WASHINGTON — Female soldiers can now wear their hair in dreadlocks, Army Secretary Eric Fanning announced this week alongside several other changes to the service’s appearance standards.

Women who choose to wear the formerly banned dreadlocks must do so in a similar manner to the braids, cornrows and twists hairstyles that the Army approved in late 2014 after a controversy earlier that year over disallowing some styles popular among black women.

Dreadlocks must appear consistent in size and shape and must be evenly spaced.
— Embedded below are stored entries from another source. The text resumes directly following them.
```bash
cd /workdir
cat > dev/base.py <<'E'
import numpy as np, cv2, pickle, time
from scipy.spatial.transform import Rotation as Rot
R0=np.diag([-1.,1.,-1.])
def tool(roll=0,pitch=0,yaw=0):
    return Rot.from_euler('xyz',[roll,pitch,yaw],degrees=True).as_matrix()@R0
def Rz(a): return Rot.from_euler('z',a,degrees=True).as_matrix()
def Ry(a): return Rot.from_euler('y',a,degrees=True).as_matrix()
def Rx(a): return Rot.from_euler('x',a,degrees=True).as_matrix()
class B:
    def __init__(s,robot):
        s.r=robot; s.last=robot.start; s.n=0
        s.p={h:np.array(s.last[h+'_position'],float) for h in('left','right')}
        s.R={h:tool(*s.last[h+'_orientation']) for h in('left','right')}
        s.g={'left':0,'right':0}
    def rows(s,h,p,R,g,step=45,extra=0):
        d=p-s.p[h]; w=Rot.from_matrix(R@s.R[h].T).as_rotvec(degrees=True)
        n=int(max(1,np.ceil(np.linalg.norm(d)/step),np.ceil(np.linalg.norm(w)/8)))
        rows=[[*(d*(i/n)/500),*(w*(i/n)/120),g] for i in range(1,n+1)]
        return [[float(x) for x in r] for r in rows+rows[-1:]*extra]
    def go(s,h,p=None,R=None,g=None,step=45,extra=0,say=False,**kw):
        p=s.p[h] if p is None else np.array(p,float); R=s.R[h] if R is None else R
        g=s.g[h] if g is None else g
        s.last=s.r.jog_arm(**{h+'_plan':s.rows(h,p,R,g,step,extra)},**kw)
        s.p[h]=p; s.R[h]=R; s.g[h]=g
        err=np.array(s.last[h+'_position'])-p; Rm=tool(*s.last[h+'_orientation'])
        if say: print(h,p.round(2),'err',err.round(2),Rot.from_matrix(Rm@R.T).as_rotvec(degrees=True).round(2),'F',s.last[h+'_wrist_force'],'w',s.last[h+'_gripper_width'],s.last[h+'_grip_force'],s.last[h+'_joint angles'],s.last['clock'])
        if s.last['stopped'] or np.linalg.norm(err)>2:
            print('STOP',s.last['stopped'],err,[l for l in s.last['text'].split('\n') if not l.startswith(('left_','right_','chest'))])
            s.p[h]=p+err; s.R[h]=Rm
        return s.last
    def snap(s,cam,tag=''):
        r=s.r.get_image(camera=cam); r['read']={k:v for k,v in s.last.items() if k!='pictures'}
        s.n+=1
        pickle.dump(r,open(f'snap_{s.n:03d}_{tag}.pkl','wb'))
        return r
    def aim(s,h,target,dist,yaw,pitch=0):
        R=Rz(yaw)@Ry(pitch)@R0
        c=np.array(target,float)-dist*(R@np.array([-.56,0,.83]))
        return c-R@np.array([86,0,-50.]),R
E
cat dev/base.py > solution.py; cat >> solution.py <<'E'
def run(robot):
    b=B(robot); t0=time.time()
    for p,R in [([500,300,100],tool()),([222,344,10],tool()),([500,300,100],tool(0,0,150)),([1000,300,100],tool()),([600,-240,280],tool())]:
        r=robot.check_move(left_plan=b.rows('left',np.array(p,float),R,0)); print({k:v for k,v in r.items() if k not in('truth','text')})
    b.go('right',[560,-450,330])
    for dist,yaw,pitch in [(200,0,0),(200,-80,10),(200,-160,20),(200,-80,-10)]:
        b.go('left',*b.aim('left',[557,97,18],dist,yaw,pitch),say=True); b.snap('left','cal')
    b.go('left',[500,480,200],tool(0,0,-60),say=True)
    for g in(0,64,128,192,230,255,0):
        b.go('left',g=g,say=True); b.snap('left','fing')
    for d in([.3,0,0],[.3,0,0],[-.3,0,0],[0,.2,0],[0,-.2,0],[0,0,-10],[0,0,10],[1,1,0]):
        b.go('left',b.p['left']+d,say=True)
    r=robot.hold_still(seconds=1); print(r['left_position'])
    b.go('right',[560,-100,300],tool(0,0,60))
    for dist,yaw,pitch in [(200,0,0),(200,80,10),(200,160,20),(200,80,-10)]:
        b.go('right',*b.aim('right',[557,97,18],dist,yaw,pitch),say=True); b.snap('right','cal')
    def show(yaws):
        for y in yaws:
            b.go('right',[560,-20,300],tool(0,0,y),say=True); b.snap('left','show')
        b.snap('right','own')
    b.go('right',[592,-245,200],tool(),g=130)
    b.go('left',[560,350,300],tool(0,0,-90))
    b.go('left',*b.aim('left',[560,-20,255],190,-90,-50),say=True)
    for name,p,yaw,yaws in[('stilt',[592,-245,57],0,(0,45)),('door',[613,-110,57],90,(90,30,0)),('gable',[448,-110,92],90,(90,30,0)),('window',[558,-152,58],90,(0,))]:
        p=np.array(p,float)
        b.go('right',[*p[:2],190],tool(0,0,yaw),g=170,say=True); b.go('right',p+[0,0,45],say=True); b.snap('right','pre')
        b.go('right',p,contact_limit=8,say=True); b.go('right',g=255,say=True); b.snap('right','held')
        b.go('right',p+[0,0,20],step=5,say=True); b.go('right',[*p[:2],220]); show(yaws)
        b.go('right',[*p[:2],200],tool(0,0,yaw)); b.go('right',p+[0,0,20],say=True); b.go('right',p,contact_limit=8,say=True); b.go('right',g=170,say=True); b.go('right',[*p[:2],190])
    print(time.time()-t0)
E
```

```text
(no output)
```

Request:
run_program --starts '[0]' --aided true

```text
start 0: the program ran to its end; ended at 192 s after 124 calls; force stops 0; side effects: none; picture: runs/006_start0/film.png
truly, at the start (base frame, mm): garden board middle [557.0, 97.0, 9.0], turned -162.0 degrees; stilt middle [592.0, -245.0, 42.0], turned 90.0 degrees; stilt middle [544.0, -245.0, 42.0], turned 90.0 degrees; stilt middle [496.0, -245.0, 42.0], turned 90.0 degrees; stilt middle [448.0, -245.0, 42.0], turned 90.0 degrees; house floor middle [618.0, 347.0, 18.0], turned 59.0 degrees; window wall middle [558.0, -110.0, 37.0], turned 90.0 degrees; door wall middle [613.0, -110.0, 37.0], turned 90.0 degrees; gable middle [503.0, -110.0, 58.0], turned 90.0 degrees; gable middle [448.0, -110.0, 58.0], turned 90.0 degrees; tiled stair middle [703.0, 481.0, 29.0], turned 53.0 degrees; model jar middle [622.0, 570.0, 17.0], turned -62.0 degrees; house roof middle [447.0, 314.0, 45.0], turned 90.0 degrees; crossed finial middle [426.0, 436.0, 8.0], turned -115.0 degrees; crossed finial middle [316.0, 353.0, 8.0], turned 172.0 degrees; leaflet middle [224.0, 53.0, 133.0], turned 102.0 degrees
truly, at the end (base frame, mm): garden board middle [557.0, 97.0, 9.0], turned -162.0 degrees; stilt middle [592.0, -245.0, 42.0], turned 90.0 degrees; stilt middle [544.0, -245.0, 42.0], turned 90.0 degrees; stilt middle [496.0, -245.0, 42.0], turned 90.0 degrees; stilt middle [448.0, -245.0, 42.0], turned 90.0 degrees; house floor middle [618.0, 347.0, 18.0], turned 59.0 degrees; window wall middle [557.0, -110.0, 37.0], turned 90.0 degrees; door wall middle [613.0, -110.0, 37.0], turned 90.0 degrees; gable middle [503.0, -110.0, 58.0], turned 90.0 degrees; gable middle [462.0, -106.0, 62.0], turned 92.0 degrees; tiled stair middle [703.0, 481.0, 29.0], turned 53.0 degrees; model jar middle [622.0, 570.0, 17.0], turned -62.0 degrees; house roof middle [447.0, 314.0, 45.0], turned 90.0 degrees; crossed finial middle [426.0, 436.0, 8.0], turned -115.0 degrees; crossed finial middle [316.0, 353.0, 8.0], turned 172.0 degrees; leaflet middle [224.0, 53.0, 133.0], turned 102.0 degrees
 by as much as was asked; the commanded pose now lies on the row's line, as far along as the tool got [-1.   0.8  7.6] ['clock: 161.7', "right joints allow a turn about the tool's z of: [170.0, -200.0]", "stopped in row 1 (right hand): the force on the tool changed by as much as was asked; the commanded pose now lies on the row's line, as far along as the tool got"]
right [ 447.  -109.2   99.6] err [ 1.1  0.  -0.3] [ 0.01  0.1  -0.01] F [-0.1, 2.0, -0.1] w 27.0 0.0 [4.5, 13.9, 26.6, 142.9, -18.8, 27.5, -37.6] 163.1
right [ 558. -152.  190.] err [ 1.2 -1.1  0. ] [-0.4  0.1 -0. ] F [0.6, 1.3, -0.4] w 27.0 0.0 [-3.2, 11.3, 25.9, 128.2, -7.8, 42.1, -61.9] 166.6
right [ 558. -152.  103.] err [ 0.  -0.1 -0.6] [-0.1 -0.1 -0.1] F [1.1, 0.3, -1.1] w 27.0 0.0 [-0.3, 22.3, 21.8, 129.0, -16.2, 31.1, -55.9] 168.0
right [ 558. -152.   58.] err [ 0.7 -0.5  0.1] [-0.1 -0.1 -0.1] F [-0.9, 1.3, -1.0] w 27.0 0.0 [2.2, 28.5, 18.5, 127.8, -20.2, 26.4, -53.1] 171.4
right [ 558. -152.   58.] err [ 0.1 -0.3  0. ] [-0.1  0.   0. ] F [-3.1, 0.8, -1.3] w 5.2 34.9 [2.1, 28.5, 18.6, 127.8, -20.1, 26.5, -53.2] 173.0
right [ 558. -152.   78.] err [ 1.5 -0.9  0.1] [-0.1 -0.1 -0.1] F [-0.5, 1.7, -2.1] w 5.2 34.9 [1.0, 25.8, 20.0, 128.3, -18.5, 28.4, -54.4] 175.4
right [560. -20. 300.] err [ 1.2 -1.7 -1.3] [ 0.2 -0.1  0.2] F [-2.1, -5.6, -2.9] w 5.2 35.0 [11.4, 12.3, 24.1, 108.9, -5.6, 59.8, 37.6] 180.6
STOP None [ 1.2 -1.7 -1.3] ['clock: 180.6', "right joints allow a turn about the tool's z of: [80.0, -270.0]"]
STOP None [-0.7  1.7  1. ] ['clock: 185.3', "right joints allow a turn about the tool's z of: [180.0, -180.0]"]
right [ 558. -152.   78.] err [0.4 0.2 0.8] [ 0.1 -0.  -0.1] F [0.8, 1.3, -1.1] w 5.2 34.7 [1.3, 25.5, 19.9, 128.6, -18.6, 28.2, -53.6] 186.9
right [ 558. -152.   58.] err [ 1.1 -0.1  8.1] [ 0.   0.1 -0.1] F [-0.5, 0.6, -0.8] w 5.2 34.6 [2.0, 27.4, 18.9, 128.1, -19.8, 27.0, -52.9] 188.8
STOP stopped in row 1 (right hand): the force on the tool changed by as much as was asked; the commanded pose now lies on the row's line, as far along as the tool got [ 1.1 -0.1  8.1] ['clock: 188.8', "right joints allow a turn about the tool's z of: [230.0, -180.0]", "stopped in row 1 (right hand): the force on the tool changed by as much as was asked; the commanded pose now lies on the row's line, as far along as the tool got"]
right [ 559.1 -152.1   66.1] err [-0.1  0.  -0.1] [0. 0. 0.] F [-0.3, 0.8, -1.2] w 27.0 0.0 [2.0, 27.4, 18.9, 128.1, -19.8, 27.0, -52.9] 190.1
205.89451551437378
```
Additionally, they cannot exceed one half-inch in diameter and they must “present a neat, professional, and well-groomed appearance,” Fanning wrote Tuesday in a memorandum.

Other changes that Fanning authorized to Army Regulation 270-1, which dictates appearance standards, included ordering commanders to allow appearance exemptions for religiously mandated beards, turbans and hijabs, and permitting soldiers to wear religious bracelets in uniform.

Fanning’s decision on dreadlocks reverses the ban on the hairstyle that was instituted in April 2014, in a sweeping appearance regulations reform that also prohibited braids, cornrow and twists.

That change sparked grumbling among troops and lawmakers who accused the Army of racial insensitivity for banning the popular hairstyles and using offensive language to describe them.

In a letter to then-Secretary of Defense Chuck Hagel in April 2014, the Congressional Black Caucus declared, “The use of words like ‘unkempt’ and ‘matted’ when referring to traditional hairstyles worn by women of color are offensive and biased.”

The Army determined such language was offensive and removed it from the regulation, after a review ordered by Hagel. In September, the Army approved female soldiers to wear braids, cornrows and twists but it maintained its ban on dreadlocks.

The appearance standard changes come in the final weeks of Fanning’s tenure as Army secretary. He is expected to leave that position before Jan. 20, when Donald Trump is sworn in as president.